Ренар сидел близко, и в свете свечей Колетт видела морщинки у его глаз, темные тени, тяжелое золото пряди волос, упавшей на лоб. Вдруг захотелось коснуться этой пряди, и, протянув руку, Колетт так и сделала.
– Я не знаю, Ренар. Вы женились на мне, кажется, потому, что это была забавная шутка, а может, вам не хватало женской руки в доме, а может, вы заключили еще одно пари. Когда вы мне скажете – тогда я вам отвечу.

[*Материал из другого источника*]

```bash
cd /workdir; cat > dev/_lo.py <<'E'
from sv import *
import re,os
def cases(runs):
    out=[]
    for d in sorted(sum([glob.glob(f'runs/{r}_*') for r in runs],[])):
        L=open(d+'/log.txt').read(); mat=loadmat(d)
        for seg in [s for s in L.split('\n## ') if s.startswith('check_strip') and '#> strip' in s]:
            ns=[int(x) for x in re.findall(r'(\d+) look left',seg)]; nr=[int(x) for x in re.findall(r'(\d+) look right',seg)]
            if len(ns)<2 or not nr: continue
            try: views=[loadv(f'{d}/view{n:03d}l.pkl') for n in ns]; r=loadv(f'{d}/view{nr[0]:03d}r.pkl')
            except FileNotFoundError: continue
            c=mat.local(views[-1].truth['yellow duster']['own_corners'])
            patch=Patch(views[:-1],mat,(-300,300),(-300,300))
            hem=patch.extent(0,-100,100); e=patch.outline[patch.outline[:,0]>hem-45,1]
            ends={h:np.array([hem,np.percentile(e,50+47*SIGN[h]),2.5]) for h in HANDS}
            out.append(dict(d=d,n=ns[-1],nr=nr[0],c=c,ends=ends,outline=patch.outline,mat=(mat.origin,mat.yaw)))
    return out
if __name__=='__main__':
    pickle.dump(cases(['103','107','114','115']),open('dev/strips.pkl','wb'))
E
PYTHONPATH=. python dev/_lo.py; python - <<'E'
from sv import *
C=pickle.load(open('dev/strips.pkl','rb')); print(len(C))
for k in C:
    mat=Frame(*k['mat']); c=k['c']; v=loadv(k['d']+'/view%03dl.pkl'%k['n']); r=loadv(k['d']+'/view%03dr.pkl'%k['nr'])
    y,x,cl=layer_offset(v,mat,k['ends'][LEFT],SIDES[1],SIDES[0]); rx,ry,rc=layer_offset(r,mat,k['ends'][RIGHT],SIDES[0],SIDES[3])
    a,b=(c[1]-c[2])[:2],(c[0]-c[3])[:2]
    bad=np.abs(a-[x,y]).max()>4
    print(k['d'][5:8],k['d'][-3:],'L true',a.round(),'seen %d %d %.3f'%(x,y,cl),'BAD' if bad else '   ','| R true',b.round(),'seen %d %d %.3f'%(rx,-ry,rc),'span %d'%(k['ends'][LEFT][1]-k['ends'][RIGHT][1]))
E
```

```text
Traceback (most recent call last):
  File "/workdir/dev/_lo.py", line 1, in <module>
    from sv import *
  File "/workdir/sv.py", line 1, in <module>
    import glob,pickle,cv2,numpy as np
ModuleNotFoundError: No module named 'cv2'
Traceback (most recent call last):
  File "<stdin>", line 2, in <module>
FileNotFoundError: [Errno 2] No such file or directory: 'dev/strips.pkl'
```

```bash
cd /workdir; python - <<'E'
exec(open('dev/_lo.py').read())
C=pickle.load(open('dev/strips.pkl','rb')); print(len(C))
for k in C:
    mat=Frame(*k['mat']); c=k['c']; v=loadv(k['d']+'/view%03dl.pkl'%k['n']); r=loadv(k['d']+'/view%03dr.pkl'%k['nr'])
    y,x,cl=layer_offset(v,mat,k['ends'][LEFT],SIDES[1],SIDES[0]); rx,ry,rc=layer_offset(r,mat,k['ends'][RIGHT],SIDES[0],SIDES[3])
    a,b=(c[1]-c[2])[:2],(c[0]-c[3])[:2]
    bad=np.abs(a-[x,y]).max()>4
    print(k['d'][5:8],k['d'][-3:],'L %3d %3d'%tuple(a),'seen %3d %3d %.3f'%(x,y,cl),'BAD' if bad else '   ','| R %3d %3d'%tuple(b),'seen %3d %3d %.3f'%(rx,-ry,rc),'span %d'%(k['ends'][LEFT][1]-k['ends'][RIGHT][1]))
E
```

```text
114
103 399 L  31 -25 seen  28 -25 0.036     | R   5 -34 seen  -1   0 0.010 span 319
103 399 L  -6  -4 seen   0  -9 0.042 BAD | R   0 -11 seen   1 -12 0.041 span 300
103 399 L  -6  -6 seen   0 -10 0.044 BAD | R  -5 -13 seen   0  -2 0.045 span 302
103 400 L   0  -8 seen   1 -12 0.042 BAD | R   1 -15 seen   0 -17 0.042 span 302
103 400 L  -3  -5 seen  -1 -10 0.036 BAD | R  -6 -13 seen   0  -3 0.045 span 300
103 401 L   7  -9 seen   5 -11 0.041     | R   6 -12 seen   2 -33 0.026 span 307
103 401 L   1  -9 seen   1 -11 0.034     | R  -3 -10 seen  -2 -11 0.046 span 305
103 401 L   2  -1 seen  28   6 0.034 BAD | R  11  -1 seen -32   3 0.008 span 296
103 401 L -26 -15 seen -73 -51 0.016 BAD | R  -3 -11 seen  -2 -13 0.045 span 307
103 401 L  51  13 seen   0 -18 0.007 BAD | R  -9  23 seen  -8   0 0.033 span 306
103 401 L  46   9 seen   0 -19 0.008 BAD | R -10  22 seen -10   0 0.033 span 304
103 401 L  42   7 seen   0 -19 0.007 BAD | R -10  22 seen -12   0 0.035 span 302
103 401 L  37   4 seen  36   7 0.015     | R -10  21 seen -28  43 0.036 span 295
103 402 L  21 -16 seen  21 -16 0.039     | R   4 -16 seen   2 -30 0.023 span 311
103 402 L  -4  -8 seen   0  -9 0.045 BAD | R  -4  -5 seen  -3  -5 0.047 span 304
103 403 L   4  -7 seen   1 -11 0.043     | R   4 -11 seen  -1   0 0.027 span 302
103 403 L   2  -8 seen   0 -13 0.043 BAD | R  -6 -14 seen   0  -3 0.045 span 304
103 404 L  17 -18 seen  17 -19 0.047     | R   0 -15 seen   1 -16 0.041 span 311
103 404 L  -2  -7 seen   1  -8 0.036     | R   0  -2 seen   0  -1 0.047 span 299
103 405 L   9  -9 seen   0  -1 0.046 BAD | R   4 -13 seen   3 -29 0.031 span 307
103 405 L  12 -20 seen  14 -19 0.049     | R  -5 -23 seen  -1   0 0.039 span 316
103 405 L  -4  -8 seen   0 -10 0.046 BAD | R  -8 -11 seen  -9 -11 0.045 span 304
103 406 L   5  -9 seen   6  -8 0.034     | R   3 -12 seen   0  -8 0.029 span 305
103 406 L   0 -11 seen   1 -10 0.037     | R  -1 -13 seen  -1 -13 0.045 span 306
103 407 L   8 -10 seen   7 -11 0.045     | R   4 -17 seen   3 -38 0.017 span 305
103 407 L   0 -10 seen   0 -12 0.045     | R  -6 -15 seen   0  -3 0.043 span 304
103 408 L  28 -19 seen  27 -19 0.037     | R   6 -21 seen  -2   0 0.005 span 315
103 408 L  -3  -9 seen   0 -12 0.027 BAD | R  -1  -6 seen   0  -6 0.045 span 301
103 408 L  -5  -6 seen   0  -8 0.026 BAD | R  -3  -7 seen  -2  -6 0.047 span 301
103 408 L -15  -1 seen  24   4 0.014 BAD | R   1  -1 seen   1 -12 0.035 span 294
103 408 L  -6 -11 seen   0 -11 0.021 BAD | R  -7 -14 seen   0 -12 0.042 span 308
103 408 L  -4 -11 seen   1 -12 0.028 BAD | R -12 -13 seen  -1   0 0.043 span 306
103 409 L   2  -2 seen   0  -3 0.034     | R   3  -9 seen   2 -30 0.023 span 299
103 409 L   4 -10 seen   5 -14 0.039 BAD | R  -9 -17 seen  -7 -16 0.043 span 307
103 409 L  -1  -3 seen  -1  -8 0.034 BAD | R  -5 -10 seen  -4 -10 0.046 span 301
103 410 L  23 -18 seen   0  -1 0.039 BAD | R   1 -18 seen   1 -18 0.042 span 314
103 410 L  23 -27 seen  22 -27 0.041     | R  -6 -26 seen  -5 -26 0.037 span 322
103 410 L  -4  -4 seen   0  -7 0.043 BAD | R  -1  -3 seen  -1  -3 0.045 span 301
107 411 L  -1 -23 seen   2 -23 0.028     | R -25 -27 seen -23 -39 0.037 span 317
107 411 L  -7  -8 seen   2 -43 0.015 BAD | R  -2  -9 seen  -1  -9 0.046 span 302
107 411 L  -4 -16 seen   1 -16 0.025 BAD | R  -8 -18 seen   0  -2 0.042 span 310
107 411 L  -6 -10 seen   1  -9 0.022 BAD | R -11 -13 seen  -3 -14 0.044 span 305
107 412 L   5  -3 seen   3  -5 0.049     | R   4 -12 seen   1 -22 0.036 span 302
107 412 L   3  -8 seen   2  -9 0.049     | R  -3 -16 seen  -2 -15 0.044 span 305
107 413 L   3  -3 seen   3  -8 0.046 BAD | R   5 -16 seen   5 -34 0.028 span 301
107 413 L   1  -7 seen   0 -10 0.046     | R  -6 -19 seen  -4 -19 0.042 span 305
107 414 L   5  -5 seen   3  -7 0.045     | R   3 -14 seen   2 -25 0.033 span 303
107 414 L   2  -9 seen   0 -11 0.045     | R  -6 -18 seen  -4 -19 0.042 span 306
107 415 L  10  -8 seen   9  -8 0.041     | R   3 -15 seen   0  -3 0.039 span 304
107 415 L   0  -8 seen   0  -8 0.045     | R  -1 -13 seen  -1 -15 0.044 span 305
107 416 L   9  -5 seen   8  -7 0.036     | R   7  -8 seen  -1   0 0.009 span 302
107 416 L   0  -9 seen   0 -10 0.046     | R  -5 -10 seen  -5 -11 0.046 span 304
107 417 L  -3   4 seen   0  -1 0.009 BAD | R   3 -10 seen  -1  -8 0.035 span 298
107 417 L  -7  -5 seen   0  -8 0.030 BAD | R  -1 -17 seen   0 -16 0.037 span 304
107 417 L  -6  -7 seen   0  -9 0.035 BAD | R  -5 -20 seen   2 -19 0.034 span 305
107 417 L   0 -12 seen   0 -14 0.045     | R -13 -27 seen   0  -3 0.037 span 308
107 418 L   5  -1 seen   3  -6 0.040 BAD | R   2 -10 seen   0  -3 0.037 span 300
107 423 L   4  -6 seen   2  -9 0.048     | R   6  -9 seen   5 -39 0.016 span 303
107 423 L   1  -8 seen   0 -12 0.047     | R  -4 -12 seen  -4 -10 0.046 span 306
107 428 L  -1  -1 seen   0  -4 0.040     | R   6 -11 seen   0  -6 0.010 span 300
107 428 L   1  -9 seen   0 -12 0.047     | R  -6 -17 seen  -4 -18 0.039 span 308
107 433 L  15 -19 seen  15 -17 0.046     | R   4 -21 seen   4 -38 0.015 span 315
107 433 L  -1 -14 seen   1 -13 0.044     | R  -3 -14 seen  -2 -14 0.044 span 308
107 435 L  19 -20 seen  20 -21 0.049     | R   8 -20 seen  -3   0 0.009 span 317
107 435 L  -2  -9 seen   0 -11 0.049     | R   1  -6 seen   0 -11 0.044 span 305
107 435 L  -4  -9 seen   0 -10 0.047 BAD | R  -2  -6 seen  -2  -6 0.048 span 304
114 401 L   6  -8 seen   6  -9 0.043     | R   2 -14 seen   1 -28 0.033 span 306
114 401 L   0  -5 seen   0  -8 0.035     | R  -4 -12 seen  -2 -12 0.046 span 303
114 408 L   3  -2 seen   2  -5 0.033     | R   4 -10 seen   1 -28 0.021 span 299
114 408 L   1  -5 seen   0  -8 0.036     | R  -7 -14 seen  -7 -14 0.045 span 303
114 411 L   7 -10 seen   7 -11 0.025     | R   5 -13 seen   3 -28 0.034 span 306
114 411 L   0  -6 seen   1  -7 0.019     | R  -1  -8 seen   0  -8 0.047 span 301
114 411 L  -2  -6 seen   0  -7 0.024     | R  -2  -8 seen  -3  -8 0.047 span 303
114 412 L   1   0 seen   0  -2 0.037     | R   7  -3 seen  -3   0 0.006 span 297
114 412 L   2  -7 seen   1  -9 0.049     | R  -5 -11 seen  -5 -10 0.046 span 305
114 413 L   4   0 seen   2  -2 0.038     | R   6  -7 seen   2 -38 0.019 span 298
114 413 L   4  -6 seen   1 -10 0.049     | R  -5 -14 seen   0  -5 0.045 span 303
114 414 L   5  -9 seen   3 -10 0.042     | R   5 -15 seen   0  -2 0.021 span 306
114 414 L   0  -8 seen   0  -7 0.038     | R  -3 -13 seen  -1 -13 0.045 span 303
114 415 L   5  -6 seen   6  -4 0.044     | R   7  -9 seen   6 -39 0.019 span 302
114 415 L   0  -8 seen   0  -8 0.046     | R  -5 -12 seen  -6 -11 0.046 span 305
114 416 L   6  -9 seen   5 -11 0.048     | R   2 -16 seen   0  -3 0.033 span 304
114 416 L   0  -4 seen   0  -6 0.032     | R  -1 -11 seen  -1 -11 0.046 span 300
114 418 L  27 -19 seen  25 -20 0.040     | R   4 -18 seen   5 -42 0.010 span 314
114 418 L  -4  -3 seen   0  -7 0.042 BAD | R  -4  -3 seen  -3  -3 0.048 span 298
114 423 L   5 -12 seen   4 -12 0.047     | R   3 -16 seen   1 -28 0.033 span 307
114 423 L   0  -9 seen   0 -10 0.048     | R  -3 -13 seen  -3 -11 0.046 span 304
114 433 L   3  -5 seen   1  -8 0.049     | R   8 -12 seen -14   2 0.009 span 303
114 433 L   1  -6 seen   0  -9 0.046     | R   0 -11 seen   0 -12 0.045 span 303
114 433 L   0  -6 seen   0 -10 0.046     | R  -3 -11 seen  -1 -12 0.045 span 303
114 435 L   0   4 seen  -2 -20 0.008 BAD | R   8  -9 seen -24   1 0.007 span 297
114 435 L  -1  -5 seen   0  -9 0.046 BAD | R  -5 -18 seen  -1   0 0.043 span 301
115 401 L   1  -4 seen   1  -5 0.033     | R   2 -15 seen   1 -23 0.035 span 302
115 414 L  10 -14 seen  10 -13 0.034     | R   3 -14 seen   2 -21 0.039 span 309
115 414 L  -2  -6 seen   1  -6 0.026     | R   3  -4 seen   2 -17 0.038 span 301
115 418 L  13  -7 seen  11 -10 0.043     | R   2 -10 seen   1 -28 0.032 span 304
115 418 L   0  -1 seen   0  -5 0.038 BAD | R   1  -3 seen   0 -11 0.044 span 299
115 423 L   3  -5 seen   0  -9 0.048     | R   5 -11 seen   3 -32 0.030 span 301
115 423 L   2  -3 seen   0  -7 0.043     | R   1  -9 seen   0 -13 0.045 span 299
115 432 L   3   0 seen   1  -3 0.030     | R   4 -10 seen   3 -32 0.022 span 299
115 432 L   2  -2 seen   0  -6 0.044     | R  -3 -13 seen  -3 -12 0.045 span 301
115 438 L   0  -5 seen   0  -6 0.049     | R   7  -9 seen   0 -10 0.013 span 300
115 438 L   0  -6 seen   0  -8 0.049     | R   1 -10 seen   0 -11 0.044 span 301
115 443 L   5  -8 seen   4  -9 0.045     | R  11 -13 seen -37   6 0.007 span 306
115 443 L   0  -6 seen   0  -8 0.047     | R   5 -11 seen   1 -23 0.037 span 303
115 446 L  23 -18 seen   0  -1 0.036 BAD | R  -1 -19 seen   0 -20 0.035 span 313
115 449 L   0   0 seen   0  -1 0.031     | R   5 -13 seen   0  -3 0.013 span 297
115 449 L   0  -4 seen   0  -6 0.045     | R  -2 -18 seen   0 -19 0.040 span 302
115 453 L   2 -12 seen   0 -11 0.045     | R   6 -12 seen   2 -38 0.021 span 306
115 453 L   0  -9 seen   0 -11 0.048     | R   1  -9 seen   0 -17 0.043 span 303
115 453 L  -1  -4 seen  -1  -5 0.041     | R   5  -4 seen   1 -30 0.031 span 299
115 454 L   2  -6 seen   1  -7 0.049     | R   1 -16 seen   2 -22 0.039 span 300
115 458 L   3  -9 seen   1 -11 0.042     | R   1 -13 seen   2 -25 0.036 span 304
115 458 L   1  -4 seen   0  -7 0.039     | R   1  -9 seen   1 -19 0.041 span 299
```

– Вечный бег по кругу, дорогая. – Ренар перехватил ее руку и запечатлел поцелуй на ладони. – Отправляйтесь спать и постарайтесь отдохнуть – завтра будет непростой день. И пусть Серафина приберет этот сундучок. Я велю, чтобы лошадей держали под седлом. Помните, вы обещали мне.
– Да, и сдержу слово.
– Потому что долг вам велит? – еле заметно усмехнулся граф де Грамон, но в его словах не содержалось обычного ехидства.
– Нет, – покачала головой Колетт, – доверие.
– Это лучшее, что вы могли сказать мне сегодня, – сказал граф, крепко поцеловал жену в губы. И вышел.
Генрих и Маргарита венчались на паперти собора Парижской Богоматери – на ступенях между миром и Богом, между двумя верами, так и не нашедшими примирения в этот ясный день. Кардинал Шарль де Бурбон сиял в своей алой мантии на фоне серых церковных стен, словно жертвенный костер. Некая нерешительность, сквозившая в его словах и жестах, была замечена теми, кто присматривался; однако Генрих Наваррский и Маргарита Валуа вряд ли относились к таковым – они смотрели друг на друга, словно жили сейчас в своем собственном мире, принадлежавшем только им двоим.